獨孤景楓見她的模樣似乎當真不知,便也不再說什麽,“罷了,丞相府出事,你理應回去看看,我陪你。”
也正好看看,那沈君綰是不是真的死了。
“多謝殿下。”沈月吟溫柔的笑了笑。
獨孤景楓抬手拂過她的發絲,勾唇一笑,牽起她的手便往宮外去。
……
丞相府。
數位太醫正在緊張的為丞相醫治,但是幾個時辰過去了,卻依舊束手無策。
一個個也急的像是熱鍋上的螞蟻。
“各位太醫,這麽久了,怎麽還沒想到辦法呀!”二夫人也心急如焚的催促著。
張太醫眉頭緊鎖,突然想到了一個人。
“二夫人,不知大小姐可在府上?她和三小姐都在藥王鋪待過一段時日,想來學到了不少醫術。咱們這尋常辦法著實難以下手,倒是可以試試藥王莊的辦法!”
眼下毫無進展,幾名太醫也覺得這辦法可行。
但二夫人卻臉色微微一變說:“老爺變成這樣,就是沈君綰所害,我下令將她關了起來,她便畏罪自殺了。”
“啊?”張太醫被嚇了一跳,隨即又問:“那可否請三小姐過來?”
“月吟剛跟太子成親,眼下應當在宮裏。”二夫人推脫道。
心中卻是得意,即便是沈月吟來了,也治不好沈淵!
的確,很快沈月吟和太子便出現在了丞相府。
但是同樣的,沈月吟也毫無辦法。
她神色凝重,這個時候沈淵不能死!
可給沈淵再三把脈檢查過後,她驚道:“我爹這是中了毒!我大姐呢?她毒術最為厲害,必定有辦法!”
二夫人臉色一變。
“君綰害得老爺變成這樣,她已經死了。”二夫人有些不耐煩的說著。
如今人死了,她還能讓她償命嗎?
“什麽?!”沈月吟臉色一變,站起身來冷冷的看著二夫人,“即便是死了,我也要見到她的屍體!”

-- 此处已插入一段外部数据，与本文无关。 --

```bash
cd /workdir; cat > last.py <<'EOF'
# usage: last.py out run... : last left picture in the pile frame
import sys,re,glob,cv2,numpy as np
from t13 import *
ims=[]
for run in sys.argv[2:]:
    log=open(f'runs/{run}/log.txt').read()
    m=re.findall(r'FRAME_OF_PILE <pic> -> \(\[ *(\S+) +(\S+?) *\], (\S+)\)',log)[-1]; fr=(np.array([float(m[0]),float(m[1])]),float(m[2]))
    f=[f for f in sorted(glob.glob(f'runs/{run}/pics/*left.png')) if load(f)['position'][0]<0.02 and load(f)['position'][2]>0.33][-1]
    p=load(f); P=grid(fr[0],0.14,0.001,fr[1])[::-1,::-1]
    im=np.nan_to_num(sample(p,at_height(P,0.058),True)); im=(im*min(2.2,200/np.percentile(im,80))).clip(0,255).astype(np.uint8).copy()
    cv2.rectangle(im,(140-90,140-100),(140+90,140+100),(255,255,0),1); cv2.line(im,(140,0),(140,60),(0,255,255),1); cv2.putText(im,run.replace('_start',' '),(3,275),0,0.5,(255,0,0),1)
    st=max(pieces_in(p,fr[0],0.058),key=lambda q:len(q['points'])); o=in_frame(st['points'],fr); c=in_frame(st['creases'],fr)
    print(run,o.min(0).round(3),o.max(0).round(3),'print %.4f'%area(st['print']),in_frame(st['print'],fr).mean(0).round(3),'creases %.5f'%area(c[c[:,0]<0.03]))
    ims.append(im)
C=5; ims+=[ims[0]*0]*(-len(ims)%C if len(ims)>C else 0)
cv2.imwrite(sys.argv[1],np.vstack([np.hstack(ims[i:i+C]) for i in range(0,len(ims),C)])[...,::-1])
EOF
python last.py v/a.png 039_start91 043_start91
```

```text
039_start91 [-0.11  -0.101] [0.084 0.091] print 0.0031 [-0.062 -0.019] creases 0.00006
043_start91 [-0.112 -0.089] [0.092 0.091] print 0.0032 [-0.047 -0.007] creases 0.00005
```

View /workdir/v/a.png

二夫人氣勢絲毫不輸她,冷聲道:“屍體被楚王帶走了,我可沒膽子去楚王府要人。”
聞言,沈月吟立刻跑出了房間。
獨孤景楓一驚,立刻追了上去,抓住了她,“你要做什麽?去楚王府要人嗎?”
“殿下,我不相信我大姐會死在他們手裏!我現在要去找她,麻煩殿下幫我照看好丞相府,不能讓任何人害我爹!”沈月吟神色凝重的說著。

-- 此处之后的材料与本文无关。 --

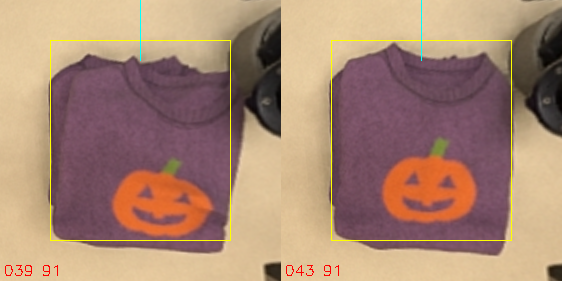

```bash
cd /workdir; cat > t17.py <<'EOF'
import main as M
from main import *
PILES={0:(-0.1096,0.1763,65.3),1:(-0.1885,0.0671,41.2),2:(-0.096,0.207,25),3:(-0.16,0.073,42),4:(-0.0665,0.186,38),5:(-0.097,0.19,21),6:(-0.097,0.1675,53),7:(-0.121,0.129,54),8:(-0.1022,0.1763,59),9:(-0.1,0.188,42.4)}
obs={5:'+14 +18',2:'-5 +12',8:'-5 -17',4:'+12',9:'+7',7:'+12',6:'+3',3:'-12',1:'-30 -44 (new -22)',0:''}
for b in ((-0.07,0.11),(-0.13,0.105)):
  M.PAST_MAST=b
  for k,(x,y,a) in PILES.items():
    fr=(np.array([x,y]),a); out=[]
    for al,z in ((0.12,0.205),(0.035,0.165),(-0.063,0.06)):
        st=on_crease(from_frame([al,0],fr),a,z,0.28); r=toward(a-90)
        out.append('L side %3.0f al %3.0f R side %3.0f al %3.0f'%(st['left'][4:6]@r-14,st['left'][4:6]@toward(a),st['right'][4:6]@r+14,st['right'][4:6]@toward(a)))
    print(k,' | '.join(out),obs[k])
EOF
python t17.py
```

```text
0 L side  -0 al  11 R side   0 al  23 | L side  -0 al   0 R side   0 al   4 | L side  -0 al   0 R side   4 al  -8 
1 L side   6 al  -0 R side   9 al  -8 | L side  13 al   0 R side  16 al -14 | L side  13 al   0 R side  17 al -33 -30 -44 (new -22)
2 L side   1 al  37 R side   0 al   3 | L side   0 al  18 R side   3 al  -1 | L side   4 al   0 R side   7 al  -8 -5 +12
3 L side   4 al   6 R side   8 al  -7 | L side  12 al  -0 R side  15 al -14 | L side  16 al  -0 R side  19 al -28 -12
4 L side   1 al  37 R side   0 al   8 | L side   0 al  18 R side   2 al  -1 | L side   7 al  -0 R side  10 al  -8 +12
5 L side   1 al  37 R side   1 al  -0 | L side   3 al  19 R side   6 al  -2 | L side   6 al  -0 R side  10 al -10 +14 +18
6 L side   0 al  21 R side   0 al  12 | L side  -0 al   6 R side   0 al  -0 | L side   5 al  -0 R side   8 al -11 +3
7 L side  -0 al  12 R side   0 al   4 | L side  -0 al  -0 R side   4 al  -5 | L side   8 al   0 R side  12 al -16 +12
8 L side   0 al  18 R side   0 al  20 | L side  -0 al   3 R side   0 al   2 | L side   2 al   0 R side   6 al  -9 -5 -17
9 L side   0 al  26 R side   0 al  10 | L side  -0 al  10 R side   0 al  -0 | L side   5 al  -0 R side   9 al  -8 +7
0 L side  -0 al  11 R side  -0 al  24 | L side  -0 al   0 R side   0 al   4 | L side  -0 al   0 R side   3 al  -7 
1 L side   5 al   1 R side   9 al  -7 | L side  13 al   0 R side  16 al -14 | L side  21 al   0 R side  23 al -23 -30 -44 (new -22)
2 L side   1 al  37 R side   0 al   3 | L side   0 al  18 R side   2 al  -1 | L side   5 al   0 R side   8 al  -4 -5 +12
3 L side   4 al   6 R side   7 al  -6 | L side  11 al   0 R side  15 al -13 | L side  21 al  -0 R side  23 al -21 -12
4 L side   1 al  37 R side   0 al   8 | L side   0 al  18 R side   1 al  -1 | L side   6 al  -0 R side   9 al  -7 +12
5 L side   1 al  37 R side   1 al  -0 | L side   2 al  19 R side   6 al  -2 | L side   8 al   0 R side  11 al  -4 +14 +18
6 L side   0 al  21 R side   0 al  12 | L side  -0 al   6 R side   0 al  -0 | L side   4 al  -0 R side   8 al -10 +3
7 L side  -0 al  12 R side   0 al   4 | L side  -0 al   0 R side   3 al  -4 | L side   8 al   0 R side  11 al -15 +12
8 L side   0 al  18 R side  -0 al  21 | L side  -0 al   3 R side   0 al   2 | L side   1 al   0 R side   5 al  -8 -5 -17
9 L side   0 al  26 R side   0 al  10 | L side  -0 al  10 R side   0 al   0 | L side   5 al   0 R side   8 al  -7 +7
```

獨孤景楓雖然不願她去楚王府,但現在沈君綰是死是活,也是他迫切想要知道的。
便點頭答應了,“那你自己小心。”
沈月吟點點頭,便立刻離開了丞相府。
來到楚王府時,自然沒人放她進去,吃了個閉門羹,她隻得另尋他法。
……
煙雨樓外的天空,突然綻放出了煙花。
坐在樓閣之上的沈月吟焦急的等待著。
終於,來人急急忙忙的跑了過來。
“什麽事這麽著急?竟用煙花讓我趕來。”六皇子趕路趕的口幹舌燥,連忙倒了一杯茶飲下。
沈月吟神色焦急而擔憂的看著他,“你知道丞相府的事情了嗎?二夫人說我大姐死了,屍體被楚王帶走了!我想知道她是否還活著,可我進不去楚王府,你能不能幫我打探一下消息!”
她跟楚王素來沒有交情,貿然上楚王府,人家也不會因為她是太子妃就放她進去。
但是六皇子跟楚王情同手足,二皇子進去自然比她方便。
六皇子聞言也是微微一驚,“死了?沈君綰那麽聰明,不應該會死在丞相府。你放心吧,我去問問二哥,一有消息,立刻告訴你。”
“好。”沈月吟此刻憂心忡忡,心中祈禱著沈君綰千萬不要死。
……
拂衣要她坐馬車,但馬車顛簸,比騎馬還要難受。
“時間不多了,我還是騎馬去吧。”沈君綰有些著急,看著日頭,這樣下去什麽時候才能到藥王莊。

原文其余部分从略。